Monitoring Windows Clusters in SCOM – Limitations

Hello everyone,

Another quick post today.
I was having issues at a customer with SQL cluster monitoring. The SQL server was quite beefy, an HP server with 1,5 TB of memory running Server 2012 with 25 SQL instances, of which 13 were failover cluster instances, the others were SQL availability groups.

As SCOM has to monitor this server on all levels, you can imagine with the amount of roles on this server (over 1000 databases hosted) and cluster resources that it was hammering WMI hard. Very hard.

Although intervals were already adjusted to meet this kind of cluster size, it started leading to potential issues. SCOM eventually caused cluster resources  to deadlock because of it, and roles started failing over to the other node.

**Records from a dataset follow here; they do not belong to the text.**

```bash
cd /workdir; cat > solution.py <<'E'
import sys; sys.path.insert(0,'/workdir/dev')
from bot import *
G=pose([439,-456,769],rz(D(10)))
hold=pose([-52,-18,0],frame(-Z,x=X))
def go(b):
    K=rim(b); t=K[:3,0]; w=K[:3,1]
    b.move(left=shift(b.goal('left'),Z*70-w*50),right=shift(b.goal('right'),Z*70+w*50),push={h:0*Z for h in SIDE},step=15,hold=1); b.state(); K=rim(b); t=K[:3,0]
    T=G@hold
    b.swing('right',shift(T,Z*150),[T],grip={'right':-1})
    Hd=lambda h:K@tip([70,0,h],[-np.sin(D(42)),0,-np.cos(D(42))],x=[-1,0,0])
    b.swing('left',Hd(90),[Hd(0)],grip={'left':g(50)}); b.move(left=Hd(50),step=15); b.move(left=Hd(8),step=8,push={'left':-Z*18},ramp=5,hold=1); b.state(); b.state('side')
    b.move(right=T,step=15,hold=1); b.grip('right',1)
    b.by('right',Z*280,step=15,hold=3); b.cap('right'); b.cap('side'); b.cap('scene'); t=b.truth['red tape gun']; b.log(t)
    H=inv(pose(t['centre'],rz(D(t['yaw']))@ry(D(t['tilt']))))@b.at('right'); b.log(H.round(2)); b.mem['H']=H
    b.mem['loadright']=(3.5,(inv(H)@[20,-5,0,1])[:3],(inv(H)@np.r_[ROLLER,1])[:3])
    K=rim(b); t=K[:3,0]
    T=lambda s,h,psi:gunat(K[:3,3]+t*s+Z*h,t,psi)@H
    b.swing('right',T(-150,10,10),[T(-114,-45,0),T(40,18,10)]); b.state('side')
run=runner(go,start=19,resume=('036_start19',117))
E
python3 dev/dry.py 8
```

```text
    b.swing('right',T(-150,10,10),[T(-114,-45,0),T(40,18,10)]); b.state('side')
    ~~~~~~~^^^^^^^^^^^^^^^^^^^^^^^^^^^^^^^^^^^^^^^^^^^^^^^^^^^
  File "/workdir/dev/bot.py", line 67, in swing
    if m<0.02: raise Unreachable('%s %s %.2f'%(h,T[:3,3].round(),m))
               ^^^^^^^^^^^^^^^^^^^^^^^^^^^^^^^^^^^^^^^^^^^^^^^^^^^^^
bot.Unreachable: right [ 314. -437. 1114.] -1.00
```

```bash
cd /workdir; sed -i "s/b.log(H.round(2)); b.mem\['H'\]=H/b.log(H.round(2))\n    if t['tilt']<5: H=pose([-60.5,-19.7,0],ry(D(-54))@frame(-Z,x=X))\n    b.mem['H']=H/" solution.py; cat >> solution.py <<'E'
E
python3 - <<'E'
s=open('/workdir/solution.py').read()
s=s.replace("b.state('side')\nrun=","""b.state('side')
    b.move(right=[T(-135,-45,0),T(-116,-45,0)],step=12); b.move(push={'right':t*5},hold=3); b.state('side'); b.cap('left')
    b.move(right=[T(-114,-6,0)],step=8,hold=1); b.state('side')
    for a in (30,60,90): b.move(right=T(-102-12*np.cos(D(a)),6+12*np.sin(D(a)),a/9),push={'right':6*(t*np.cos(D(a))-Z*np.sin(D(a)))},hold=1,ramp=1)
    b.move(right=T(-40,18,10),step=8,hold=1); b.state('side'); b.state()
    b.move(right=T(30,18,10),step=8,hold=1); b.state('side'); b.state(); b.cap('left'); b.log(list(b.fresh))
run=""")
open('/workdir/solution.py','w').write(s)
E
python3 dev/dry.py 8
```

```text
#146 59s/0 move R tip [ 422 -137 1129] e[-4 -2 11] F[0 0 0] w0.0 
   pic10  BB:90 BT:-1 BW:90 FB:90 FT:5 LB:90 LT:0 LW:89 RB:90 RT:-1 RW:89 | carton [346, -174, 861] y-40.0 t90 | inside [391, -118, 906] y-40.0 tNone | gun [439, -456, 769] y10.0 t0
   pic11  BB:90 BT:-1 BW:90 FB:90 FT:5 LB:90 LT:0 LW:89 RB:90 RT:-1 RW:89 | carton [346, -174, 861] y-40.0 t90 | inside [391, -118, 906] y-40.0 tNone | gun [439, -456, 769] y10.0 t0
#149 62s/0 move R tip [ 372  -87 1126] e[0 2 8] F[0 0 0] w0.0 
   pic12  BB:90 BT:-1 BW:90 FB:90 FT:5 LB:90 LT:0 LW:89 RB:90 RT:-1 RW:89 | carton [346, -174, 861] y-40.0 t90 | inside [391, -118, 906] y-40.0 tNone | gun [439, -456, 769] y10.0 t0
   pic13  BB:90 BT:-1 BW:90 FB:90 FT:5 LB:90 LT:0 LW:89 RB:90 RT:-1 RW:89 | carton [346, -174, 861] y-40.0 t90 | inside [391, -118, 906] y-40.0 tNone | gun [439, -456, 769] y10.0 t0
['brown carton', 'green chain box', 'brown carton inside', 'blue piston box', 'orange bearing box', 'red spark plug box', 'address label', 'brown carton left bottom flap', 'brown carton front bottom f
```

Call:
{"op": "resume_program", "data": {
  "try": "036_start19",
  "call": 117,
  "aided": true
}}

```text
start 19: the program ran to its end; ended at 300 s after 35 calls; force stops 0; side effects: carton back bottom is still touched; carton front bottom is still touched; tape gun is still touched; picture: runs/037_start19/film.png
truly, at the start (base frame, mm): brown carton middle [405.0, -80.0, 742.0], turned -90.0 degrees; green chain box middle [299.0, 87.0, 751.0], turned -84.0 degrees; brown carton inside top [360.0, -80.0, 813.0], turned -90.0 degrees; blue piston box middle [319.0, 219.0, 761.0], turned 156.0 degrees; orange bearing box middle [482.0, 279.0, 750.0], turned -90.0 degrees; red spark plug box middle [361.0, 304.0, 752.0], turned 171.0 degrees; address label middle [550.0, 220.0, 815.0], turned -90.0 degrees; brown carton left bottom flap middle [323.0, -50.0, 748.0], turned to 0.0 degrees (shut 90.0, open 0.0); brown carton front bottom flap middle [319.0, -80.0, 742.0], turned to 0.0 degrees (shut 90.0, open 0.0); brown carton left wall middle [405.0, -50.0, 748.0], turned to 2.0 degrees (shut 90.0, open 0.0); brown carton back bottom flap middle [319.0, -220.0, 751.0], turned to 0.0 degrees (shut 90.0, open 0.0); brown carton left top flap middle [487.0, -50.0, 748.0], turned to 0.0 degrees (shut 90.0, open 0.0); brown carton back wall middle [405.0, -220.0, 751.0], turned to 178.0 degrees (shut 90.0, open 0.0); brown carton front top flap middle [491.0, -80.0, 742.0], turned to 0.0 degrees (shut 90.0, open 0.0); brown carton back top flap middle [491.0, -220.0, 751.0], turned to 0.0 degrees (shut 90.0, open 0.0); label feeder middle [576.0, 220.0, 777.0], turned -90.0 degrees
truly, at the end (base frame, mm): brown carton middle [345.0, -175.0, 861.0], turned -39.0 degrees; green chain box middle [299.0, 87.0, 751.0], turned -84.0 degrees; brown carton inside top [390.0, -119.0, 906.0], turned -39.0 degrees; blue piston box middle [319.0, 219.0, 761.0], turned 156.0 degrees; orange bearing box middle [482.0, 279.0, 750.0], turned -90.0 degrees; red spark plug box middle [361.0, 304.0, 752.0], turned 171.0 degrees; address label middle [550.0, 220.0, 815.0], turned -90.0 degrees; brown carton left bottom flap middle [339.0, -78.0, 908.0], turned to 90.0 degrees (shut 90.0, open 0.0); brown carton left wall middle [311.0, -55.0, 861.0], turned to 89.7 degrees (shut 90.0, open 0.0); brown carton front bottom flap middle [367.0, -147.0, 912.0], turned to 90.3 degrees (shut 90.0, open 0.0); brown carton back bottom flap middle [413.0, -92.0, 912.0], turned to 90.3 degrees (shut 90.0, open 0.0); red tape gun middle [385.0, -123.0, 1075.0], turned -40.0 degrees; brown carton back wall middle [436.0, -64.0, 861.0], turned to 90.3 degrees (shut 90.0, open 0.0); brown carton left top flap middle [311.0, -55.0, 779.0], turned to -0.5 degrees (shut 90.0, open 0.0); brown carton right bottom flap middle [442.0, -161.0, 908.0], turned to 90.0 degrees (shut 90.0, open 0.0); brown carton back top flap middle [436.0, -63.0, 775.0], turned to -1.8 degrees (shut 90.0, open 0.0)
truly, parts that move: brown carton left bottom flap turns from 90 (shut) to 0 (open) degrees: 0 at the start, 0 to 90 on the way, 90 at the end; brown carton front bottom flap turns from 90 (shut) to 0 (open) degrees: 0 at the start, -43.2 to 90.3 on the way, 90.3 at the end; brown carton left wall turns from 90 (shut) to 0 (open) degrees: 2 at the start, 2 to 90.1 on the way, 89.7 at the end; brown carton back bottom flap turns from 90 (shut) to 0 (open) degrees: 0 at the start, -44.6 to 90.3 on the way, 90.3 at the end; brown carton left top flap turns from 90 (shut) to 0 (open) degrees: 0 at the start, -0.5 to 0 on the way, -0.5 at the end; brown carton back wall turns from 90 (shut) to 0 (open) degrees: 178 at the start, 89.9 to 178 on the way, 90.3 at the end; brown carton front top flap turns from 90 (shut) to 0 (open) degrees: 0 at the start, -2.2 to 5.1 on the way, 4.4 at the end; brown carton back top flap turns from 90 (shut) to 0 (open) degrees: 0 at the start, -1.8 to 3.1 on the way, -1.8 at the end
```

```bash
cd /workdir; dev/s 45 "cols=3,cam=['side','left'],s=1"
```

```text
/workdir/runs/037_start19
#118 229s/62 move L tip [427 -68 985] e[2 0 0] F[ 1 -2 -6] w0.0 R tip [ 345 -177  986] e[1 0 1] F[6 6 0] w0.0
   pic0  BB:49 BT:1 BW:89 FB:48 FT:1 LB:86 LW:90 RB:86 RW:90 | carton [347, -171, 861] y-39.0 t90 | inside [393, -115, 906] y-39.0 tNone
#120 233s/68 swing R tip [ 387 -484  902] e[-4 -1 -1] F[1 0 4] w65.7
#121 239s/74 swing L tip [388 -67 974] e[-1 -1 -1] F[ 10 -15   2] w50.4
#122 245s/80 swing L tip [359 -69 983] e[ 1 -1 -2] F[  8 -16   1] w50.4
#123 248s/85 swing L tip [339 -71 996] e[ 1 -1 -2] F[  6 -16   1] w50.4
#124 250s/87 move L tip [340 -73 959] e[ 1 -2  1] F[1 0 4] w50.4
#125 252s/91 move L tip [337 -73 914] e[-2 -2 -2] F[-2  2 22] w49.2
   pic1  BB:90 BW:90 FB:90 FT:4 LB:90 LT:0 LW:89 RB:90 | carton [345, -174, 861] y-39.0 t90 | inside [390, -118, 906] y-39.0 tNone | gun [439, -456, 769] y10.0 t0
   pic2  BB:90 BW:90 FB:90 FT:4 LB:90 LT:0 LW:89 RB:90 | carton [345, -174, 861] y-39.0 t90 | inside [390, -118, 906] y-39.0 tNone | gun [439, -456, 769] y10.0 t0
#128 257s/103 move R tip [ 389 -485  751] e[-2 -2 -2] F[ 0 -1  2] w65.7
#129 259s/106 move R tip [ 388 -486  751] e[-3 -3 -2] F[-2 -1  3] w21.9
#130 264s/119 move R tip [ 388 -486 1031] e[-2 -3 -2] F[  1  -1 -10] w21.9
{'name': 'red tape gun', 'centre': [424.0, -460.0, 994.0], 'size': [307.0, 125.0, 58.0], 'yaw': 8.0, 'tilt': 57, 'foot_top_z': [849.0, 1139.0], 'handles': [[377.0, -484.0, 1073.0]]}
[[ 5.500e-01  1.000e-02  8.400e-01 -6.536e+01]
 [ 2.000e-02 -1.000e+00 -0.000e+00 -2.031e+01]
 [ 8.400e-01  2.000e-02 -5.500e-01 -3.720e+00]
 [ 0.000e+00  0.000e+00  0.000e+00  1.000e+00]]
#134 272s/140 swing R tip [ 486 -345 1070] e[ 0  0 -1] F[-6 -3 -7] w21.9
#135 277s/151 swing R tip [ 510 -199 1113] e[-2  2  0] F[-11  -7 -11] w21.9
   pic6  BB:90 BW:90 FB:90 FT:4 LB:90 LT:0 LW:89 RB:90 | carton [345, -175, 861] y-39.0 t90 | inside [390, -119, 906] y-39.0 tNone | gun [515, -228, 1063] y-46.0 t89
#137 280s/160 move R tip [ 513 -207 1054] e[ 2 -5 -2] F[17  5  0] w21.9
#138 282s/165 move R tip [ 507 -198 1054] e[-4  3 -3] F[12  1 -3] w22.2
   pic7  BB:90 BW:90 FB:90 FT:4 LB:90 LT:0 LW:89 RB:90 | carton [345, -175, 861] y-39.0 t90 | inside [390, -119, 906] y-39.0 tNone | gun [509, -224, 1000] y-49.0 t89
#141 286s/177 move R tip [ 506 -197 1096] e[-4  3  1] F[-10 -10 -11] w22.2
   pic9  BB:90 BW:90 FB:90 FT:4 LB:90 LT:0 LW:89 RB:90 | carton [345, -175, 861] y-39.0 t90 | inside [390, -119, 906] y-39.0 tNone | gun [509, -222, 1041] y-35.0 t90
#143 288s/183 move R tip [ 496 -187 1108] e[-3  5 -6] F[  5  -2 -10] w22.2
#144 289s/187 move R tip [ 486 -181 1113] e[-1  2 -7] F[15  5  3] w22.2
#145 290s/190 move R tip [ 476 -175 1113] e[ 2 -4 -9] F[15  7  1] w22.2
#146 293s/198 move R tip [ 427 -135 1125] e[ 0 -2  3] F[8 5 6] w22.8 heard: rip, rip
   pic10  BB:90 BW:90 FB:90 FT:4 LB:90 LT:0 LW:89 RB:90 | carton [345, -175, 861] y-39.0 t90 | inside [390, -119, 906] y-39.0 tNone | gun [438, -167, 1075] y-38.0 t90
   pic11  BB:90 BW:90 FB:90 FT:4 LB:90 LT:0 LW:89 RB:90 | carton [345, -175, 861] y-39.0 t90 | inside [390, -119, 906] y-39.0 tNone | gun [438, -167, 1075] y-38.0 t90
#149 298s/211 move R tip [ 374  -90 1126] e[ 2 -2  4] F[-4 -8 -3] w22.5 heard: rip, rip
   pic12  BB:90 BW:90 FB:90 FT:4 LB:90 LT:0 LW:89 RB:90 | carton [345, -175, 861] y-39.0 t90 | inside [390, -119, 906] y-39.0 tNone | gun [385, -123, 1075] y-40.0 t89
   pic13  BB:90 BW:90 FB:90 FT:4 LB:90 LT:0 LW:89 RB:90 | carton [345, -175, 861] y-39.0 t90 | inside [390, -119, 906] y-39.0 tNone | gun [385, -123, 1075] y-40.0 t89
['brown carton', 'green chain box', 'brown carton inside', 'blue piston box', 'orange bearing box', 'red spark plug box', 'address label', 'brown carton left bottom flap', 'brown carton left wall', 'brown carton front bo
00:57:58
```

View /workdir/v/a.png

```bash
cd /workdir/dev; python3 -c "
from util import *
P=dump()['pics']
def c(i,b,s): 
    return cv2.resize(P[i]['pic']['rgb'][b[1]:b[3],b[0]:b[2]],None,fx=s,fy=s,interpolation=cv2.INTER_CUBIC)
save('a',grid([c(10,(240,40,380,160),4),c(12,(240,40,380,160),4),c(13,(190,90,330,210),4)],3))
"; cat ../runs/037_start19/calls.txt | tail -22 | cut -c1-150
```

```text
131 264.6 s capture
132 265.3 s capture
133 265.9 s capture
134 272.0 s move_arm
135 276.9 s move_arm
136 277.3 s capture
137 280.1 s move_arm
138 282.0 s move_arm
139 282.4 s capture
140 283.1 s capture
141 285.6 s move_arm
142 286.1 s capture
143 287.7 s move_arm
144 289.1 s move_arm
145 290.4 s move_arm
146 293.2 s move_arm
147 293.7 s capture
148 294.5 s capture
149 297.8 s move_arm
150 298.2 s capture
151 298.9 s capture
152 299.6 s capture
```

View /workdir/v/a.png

The culprit in this case was Microsoft.Windows.Server.MonitorClusterDisks.vbs, as it kept timeing out as it ran over 300 seconds.
I found this post by Kevin Holman , a SCOM rockstar, he says that apparently the WMI namespaces for clusters are poorly optimized and not designed to handle this many objects. Another possibility is that this script is simply not designed to work with that amount of cluster disks (100+).

In my case, I didn’t really have a need to monitor the cluster disks, as all my cluster disks contained SQL databases. The SQL Management Pack monitors free space on the disk when a database is hosted on it by default (if autogrow is enabled). So I disabled the Cluster Disk discovery for SQL servers.

Post analysis showed that the CPU usage by the cluster service was reduced significantly.
Here’s a graph of the CPU usage (keep in mind, scale is 0,1).
When cluster disk monitoring was enabled:

2017-08-04 12_13_46-ndbss204.belgianrail.be - Remote Desktop Connection

After disabling disk monitoring:

2017-08-04 12_11_58-ndbss404.belgianrail.be - Remote Desktop Connection

Although officially 25 clustered SQL instances on one box are supported by Microsoft, keep in mind that you will have to adjust monitoring to meet these kind of environments.
If you use SQL Availability Groups instead of failover clusters, I would recommend disabling the Resource Group State monitor, or disable discoveries for Resource Groups altogether, as it this is already covered by the SQL Availability Group MP.

Update:

Apparently this problem is related to Server 2012, and can be resolved in Server 2012 R2 by changing the mode of the GUM Manager.